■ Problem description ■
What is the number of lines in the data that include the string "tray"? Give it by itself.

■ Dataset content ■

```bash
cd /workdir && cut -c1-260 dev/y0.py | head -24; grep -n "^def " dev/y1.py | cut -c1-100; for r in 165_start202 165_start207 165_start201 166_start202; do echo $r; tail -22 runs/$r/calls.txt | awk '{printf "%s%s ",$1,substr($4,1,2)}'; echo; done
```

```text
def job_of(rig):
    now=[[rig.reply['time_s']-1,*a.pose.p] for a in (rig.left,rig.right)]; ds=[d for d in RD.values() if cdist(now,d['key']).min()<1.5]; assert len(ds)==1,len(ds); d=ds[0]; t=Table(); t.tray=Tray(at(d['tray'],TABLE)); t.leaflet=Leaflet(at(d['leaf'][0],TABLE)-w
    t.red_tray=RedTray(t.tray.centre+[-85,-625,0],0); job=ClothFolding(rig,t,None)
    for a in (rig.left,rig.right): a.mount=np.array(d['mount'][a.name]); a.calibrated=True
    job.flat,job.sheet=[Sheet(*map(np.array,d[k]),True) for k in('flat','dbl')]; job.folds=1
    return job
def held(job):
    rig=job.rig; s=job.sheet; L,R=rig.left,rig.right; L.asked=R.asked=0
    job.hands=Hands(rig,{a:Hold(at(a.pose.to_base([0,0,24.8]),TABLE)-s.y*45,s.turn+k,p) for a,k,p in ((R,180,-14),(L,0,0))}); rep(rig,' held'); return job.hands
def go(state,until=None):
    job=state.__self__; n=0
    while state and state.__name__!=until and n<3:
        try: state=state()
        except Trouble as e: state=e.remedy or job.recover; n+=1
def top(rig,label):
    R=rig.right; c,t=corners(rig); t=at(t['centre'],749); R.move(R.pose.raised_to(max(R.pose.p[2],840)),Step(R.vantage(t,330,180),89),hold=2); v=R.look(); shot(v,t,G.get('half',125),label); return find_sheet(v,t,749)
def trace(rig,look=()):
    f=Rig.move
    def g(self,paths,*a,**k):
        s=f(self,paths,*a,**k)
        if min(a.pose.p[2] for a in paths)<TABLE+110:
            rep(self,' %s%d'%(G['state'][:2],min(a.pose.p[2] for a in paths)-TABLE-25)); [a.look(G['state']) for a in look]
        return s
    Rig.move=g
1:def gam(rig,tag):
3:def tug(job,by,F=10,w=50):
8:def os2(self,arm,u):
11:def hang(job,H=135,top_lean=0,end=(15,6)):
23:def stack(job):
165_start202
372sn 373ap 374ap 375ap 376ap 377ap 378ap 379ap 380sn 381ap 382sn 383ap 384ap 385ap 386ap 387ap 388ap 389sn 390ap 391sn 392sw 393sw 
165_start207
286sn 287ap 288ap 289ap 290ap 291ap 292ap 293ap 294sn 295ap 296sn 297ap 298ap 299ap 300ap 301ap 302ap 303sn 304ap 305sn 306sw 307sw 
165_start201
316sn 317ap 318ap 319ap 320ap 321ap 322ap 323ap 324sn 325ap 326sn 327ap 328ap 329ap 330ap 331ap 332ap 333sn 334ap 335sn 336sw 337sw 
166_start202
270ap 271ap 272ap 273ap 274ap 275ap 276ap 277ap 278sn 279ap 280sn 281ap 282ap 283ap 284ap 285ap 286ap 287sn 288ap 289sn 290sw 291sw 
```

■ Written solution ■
2